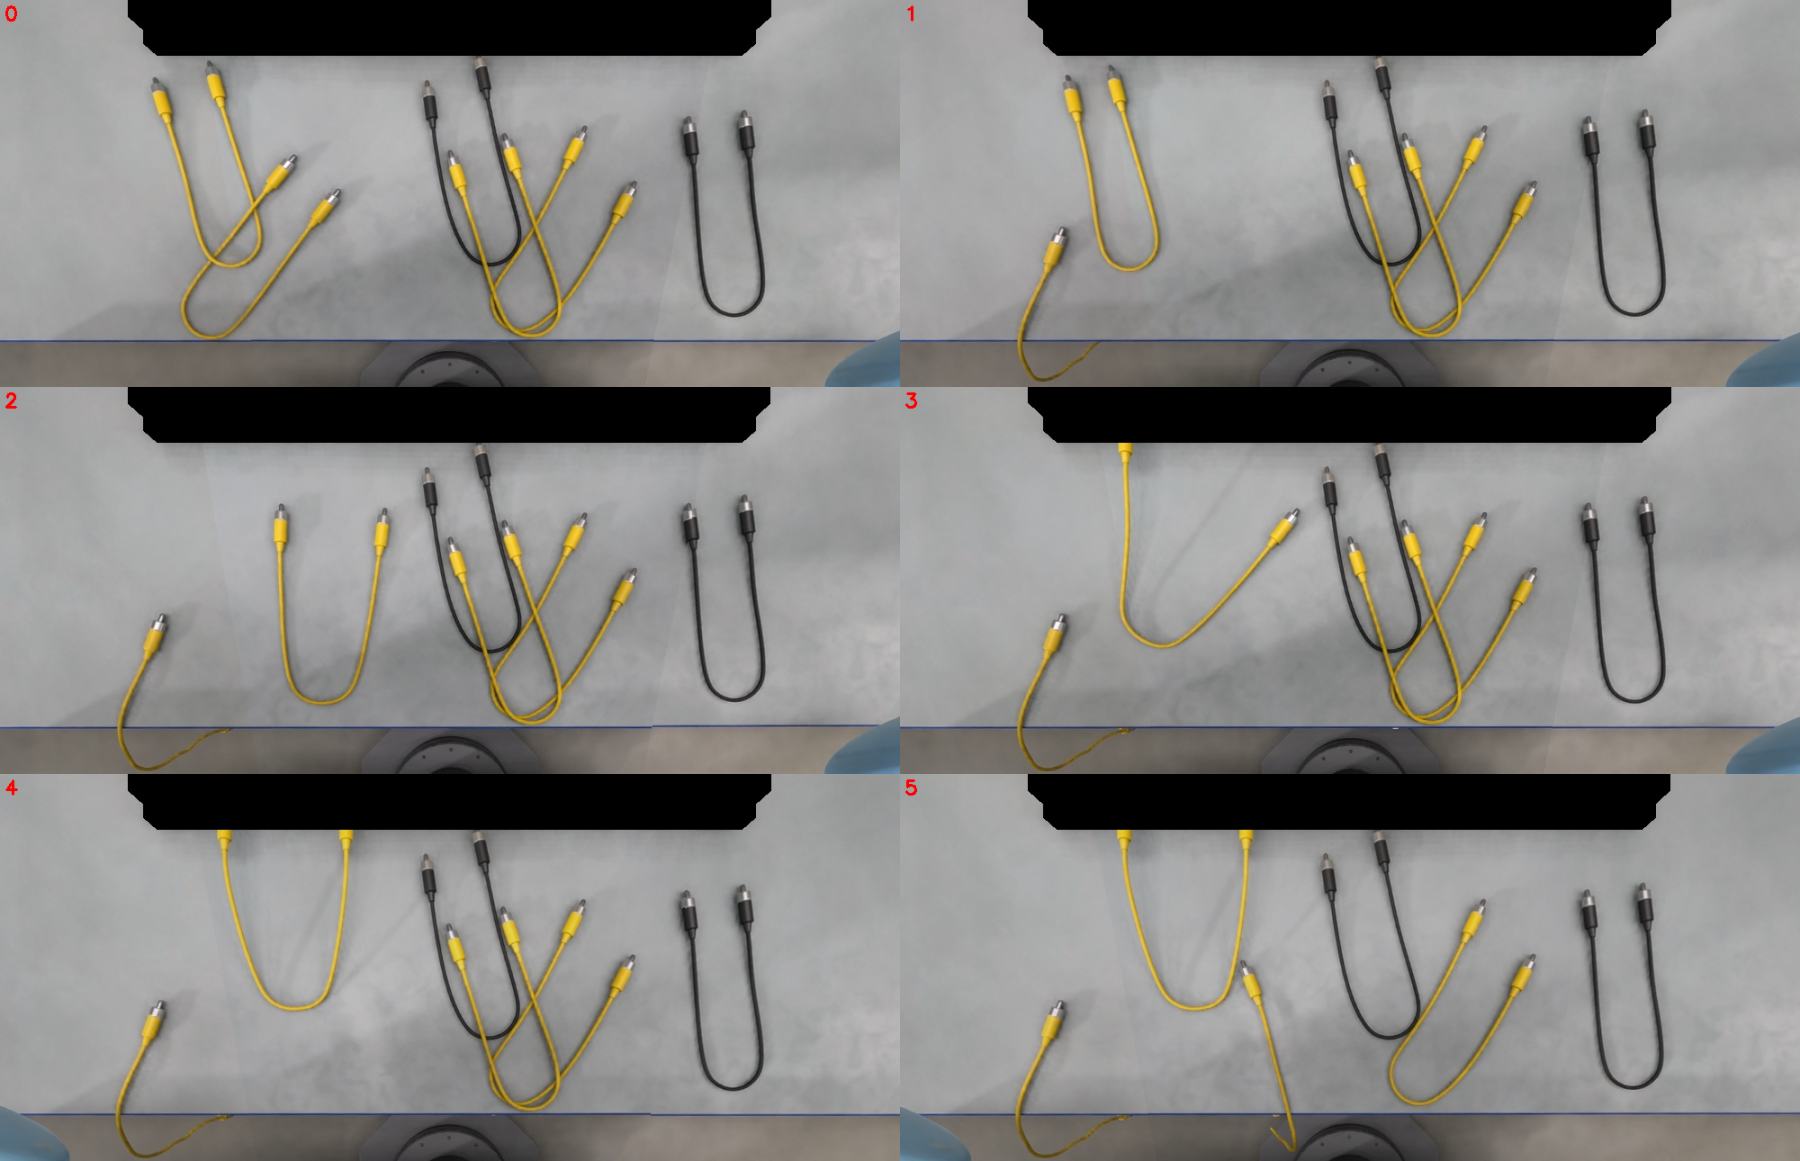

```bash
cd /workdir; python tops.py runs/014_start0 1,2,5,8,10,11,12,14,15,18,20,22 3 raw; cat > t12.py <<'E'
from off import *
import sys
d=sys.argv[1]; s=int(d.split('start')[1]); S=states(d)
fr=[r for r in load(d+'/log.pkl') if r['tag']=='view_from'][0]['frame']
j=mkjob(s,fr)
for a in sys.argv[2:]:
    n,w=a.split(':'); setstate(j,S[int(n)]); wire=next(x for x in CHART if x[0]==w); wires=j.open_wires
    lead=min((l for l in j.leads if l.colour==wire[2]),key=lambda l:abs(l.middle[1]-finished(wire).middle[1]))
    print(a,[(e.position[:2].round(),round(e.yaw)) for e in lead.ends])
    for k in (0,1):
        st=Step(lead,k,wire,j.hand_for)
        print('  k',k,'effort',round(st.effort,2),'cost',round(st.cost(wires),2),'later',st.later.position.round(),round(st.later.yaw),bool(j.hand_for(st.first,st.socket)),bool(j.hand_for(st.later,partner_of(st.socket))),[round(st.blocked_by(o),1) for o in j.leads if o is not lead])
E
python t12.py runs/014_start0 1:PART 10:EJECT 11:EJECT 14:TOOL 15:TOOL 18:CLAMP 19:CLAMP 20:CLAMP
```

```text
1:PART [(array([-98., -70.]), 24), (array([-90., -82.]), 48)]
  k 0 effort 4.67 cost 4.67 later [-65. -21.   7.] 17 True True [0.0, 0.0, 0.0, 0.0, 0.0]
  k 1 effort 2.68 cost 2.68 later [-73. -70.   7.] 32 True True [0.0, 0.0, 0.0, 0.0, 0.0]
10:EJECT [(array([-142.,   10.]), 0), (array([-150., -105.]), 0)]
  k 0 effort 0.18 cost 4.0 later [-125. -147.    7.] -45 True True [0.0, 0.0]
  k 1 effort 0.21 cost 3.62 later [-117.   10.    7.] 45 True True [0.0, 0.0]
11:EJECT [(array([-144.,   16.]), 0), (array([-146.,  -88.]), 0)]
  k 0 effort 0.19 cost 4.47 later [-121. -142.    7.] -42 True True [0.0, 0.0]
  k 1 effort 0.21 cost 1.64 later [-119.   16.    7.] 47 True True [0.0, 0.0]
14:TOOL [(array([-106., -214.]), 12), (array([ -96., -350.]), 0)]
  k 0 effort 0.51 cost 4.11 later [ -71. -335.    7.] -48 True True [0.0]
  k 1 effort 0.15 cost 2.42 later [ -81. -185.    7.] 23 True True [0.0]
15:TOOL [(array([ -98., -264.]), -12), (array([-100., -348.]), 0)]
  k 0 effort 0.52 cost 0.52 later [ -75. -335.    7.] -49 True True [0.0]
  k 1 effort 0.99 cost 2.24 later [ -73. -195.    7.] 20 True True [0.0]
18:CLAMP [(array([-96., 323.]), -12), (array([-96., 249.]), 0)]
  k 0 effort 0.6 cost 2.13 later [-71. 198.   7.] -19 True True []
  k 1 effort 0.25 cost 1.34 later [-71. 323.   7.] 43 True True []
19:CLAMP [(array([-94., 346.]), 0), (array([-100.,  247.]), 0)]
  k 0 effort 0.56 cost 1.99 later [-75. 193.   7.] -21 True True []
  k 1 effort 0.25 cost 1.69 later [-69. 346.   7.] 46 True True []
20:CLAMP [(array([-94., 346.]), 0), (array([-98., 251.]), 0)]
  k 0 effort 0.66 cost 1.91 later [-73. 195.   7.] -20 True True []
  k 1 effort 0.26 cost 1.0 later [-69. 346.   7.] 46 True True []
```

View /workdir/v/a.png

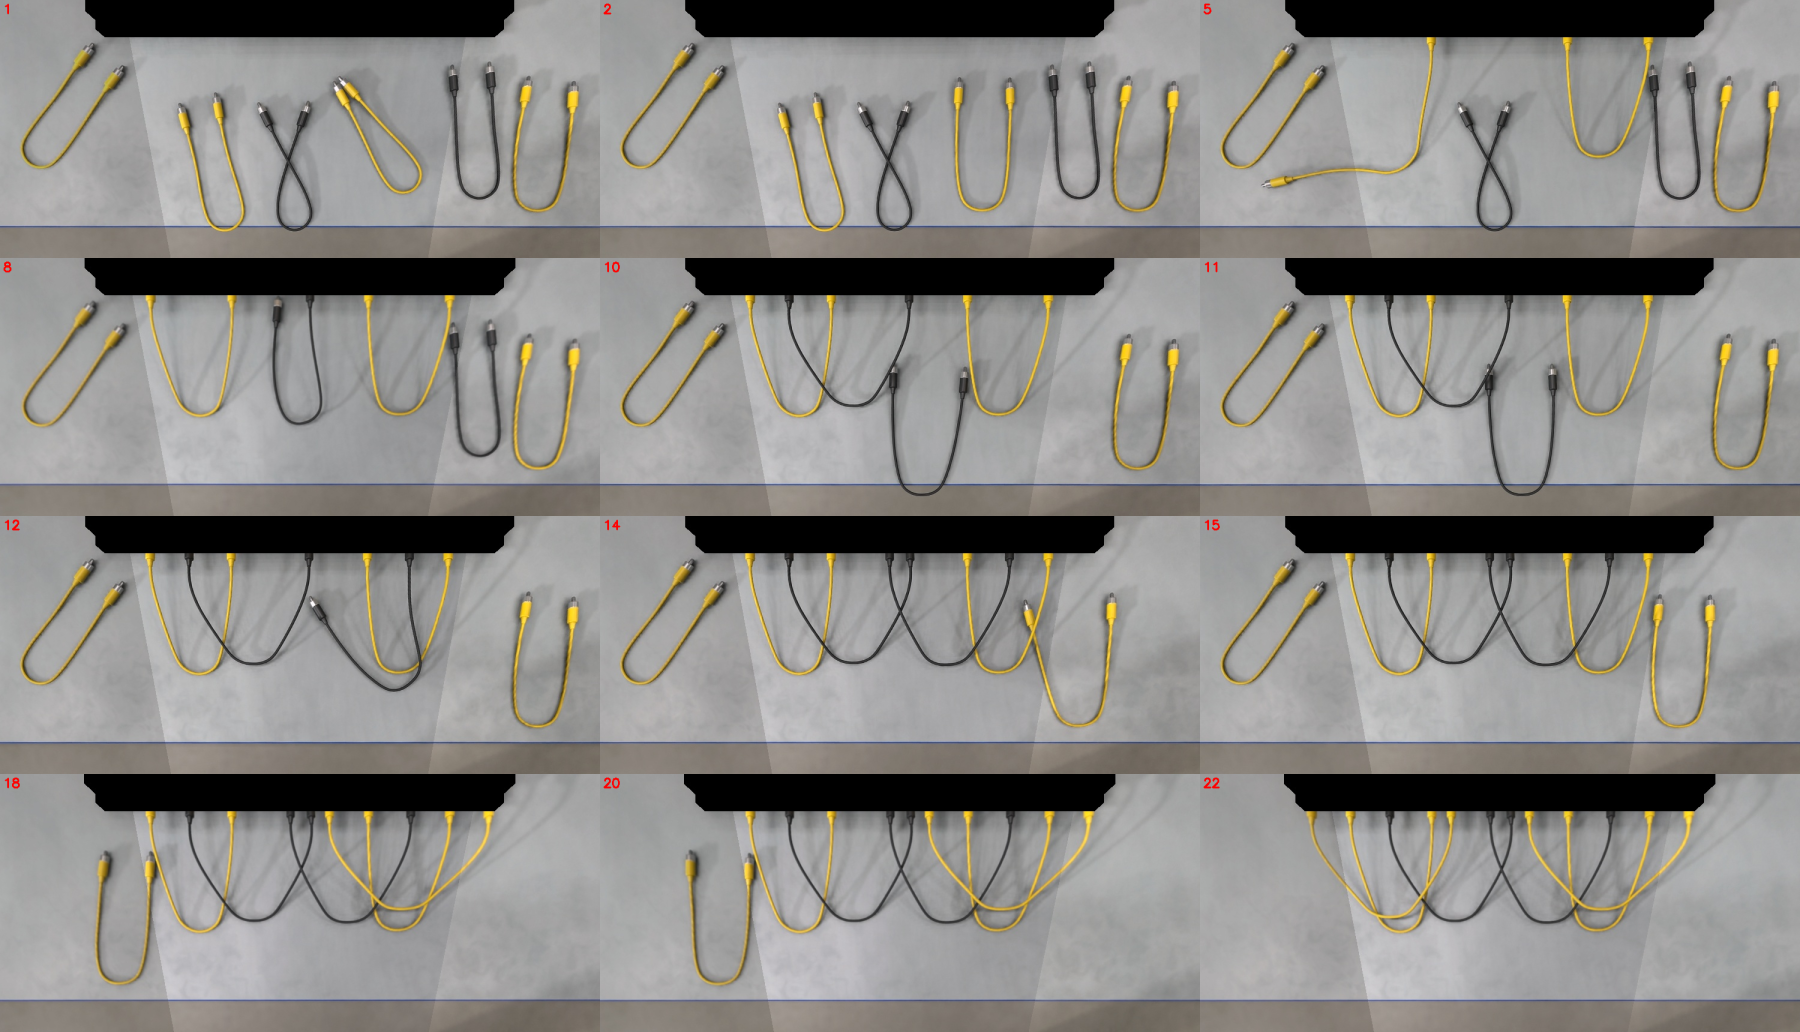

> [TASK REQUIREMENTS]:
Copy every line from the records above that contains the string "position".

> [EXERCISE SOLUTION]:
    print(a,[(e.position[:2].round(),round(e.yaw)) for e in lead.ends])
        print('  k',k,'effort',round(st.effort,2),'cost',round(st.cost(wires),2),'later',st.later.position.round(),round(st.later.yaw),bool(j.hand_for(st.first,st.socket)),bool(j.hand_for(st.later,partner_of(st.socket))),[round(st.blocked_by(o),1) for o in j.leads if o is not lead])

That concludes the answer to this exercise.